This challenge was a nice pwning task against a kernel module. Clearly, the final goal is to exploit it to become root. The first step is to recognize that a device /dev/supershm is present and that comes from the supershm.ko module. In the home directory of the user there is a bash script that interacts with the module, basically it allows us to create a new memory area with a certain label, assign/update a value to it and read its content.

After getting the module I started reversing it and I found some interesting things:

  • The memory areas are in the data section of the kernel module (called bin)

  • We can add up to 32 areas

  • The bin array is 320 words long (i.e.: 1280 bytes)

  • Each entry of the array is composed as follows:

    • 1 word: address of the stored data

    • 1 word: set to 0 when this entry is not used, 1 (or something else) otherwise.

    • 32 bytes: name of the entry

  • We can overflow the name: this allows to create fake entries with the address we want! The only restriction is that we cannot put nullbytes in there as strcpy() is used.

If we have a fake entry we can read from abritrary addresses and write whatever we’d like in there (except from nullbytes). This little Python script generates commands to read from any address.

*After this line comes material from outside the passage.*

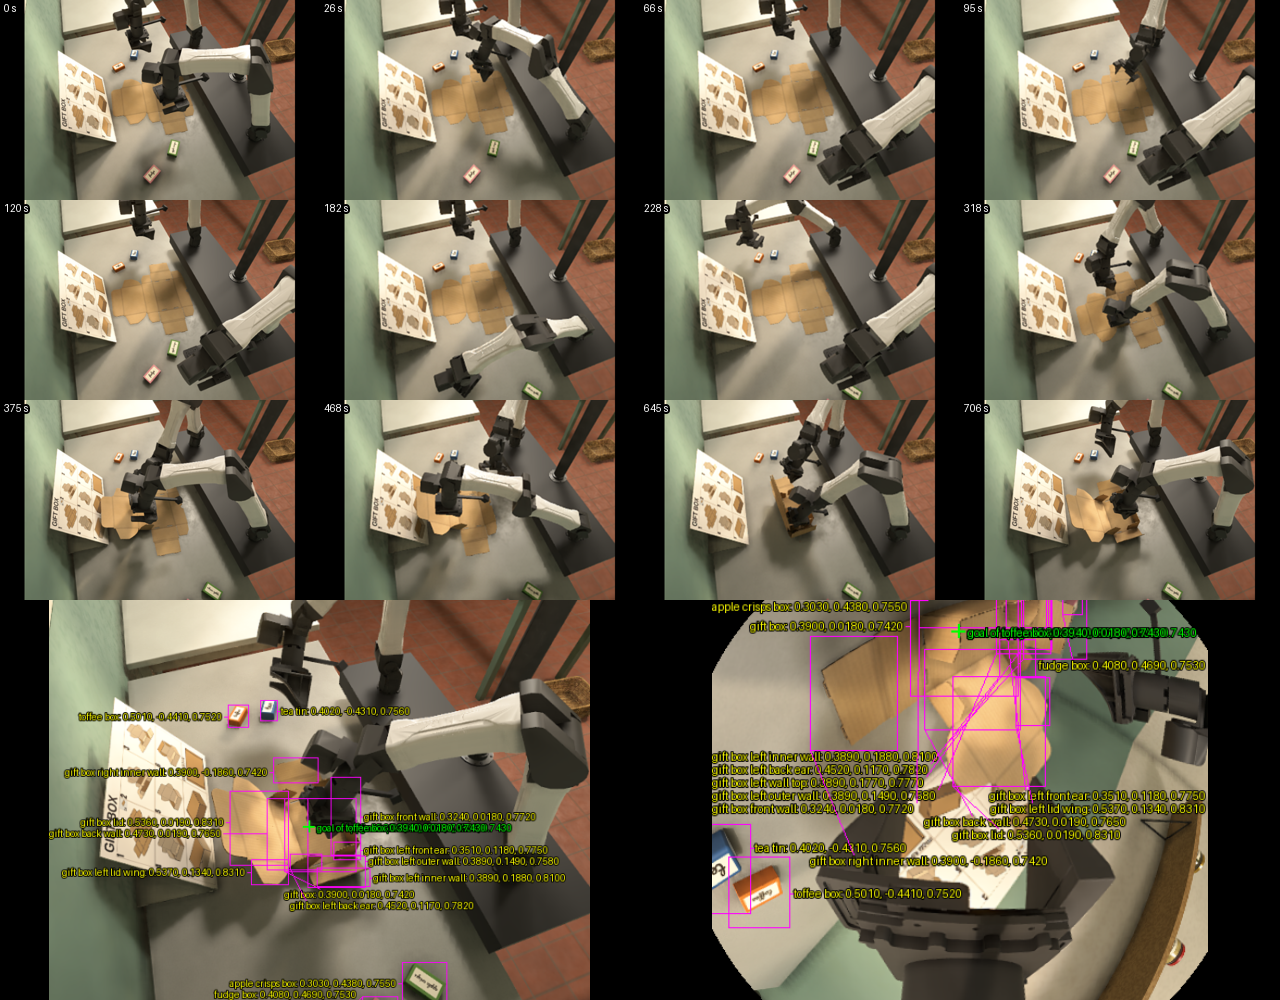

So my plan was as to overwrite one entry of the syscall table with a custom function that calls commit_creds and prepare_kernel_cred (luckily /proc/kallsyms was available so we knew the addresses of those things).

Here is my final exploit, the only tricky part was to get it compiled and transferred to the machine. I used dietlibc, statically cross-compiled the exploit for ARM and copied it to the machine using base64 encoding/decoding.